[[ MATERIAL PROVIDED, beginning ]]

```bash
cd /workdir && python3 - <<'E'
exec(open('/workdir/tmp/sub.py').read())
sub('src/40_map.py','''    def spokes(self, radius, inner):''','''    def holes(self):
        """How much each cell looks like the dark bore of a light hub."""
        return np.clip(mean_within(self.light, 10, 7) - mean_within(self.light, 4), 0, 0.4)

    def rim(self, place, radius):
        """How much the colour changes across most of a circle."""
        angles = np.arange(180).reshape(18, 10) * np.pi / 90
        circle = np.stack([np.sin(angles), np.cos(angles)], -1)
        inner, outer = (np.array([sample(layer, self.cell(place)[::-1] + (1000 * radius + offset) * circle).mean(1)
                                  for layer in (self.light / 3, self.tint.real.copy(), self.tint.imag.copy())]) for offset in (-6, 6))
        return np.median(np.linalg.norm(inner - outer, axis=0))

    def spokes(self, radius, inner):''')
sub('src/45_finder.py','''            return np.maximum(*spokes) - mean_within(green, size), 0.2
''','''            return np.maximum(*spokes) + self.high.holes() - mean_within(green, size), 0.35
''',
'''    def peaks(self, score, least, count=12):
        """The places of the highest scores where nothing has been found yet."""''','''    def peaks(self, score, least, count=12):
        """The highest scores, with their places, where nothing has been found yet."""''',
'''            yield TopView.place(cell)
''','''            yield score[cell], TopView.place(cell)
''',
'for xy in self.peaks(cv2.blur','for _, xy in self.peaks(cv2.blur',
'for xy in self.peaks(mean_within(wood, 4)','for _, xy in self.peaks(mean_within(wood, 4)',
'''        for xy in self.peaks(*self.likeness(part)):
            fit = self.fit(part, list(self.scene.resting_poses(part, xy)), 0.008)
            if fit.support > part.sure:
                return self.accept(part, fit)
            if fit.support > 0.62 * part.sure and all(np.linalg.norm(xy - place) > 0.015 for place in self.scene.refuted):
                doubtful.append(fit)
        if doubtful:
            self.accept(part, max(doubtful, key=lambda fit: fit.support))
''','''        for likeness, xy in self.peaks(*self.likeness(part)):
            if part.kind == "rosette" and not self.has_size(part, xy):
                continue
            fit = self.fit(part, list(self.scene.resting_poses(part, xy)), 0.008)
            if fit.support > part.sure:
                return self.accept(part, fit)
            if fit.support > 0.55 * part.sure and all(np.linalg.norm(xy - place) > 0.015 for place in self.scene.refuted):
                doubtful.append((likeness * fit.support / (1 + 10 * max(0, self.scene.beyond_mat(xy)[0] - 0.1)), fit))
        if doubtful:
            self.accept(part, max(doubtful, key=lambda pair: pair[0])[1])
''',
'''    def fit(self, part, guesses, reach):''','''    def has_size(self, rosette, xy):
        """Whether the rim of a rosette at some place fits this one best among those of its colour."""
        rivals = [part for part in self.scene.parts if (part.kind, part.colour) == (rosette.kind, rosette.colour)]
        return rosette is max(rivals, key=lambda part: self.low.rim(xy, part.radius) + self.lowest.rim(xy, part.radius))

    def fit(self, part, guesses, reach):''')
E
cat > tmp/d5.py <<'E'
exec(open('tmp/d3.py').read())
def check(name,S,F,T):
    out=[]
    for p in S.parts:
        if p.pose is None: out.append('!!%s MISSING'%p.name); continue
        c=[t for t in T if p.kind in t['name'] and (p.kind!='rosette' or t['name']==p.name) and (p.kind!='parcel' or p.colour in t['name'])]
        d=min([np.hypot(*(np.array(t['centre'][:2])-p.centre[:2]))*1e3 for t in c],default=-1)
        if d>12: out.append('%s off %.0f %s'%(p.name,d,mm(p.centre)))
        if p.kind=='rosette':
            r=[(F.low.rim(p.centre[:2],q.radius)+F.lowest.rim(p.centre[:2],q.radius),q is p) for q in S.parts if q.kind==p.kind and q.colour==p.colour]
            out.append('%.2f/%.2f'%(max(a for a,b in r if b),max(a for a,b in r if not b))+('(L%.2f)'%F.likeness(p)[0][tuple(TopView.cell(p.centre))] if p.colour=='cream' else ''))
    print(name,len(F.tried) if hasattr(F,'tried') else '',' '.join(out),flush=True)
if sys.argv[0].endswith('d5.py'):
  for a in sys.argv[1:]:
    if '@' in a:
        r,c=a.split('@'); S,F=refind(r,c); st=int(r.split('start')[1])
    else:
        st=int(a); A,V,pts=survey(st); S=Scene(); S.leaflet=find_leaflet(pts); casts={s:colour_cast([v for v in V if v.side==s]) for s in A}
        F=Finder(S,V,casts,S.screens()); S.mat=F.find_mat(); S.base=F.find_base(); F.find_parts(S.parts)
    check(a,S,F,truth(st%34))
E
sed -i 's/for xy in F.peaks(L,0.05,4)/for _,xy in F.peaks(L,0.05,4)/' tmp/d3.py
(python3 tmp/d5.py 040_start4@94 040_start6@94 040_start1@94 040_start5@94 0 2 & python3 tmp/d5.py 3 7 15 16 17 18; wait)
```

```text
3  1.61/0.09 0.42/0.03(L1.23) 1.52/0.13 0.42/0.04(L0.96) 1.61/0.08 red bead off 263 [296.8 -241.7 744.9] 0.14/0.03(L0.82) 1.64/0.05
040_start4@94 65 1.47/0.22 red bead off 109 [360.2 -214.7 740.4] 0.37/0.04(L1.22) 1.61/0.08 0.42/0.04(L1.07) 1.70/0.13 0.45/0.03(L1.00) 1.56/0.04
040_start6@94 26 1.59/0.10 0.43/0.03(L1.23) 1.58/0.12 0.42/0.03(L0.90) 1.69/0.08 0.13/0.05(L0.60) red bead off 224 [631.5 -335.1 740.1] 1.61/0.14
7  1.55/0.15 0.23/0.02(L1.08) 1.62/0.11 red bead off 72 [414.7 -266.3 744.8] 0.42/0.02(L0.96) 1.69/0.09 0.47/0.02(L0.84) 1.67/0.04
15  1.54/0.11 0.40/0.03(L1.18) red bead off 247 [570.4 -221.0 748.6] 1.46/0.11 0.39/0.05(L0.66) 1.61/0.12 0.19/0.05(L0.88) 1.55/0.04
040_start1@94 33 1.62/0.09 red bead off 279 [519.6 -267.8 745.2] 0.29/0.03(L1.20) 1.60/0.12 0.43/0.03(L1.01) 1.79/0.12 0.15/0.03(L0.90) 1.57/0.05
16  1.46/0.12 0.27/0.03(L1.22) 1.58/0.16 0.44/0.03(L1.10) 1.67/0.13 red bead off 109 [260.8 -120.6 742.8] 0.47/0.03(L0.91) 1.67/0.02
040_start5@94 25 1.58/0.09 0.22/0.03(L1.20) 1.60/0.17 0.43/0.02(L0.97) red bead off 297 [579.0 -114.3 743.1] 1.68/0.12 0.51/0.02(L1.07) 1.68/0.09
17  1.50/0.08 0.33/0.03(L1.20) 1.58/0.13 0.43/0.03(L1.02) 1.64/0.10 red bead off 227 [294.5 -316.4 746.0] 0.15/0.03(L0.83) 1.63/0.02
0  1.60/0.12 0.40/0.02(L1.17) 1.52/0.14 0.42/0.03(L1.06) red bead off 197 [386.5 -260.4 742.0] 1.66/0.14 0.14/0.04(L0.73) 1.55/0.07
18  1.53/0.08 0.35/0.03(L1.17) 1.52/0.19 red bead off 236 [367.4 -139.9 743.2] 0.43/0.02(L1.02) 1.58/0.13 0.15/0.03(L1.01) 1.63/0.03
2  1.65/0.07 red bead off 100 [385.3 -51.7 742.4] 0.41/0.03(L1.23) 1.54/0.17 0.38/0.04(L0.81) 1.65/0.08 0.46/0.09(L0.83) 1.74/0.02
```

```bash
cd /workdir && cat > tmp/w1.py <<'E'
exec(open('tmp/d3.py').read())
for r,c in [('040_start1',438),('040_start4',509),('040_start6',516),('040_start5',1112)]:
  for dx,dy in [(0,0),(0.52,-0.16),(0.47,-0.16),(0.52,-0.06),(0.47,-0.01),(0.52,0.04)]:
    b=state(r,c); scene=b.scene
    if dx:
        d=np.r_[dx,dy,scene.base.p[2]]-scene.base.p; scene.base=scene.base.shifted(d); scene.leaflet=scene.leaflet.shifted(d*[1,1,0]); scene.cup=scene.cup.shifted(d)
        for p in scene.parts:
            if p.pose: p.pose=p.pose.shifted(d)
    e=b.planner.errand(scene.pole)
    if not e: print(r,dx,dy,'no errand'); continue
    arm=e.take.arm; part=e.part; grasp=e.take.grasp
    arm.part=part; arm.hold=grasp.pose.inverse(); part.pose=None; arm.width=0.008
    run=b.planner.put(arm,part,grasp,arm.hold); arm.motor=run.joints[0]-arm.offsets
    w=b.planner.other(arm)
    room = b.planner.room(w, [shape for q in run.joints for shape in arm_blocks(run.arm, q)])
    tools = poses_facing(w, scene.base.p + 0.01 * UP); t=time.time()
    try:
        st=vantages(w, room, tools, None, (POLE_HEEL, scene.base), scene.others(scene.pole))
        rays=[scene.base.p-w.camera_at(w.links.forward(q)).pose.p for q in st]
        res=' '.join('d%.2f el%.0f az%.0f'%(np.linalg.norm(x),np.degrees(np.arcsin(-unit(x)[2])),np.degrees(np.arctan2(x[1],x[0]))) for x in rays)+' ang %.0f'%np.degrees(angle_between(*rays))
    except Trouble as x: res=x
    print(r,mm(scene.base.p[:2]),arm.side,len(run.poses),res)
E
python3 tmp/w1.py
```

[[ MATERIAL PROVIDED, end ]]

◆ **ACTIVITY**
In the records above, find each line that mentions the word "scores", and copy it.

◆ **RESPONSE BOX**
        """The places of the highest scores where nothing has been found yet."""''','''    def peaks(self, score, least, count=12):
        """The highest scores, with their places, where nothing has been found yet."""''',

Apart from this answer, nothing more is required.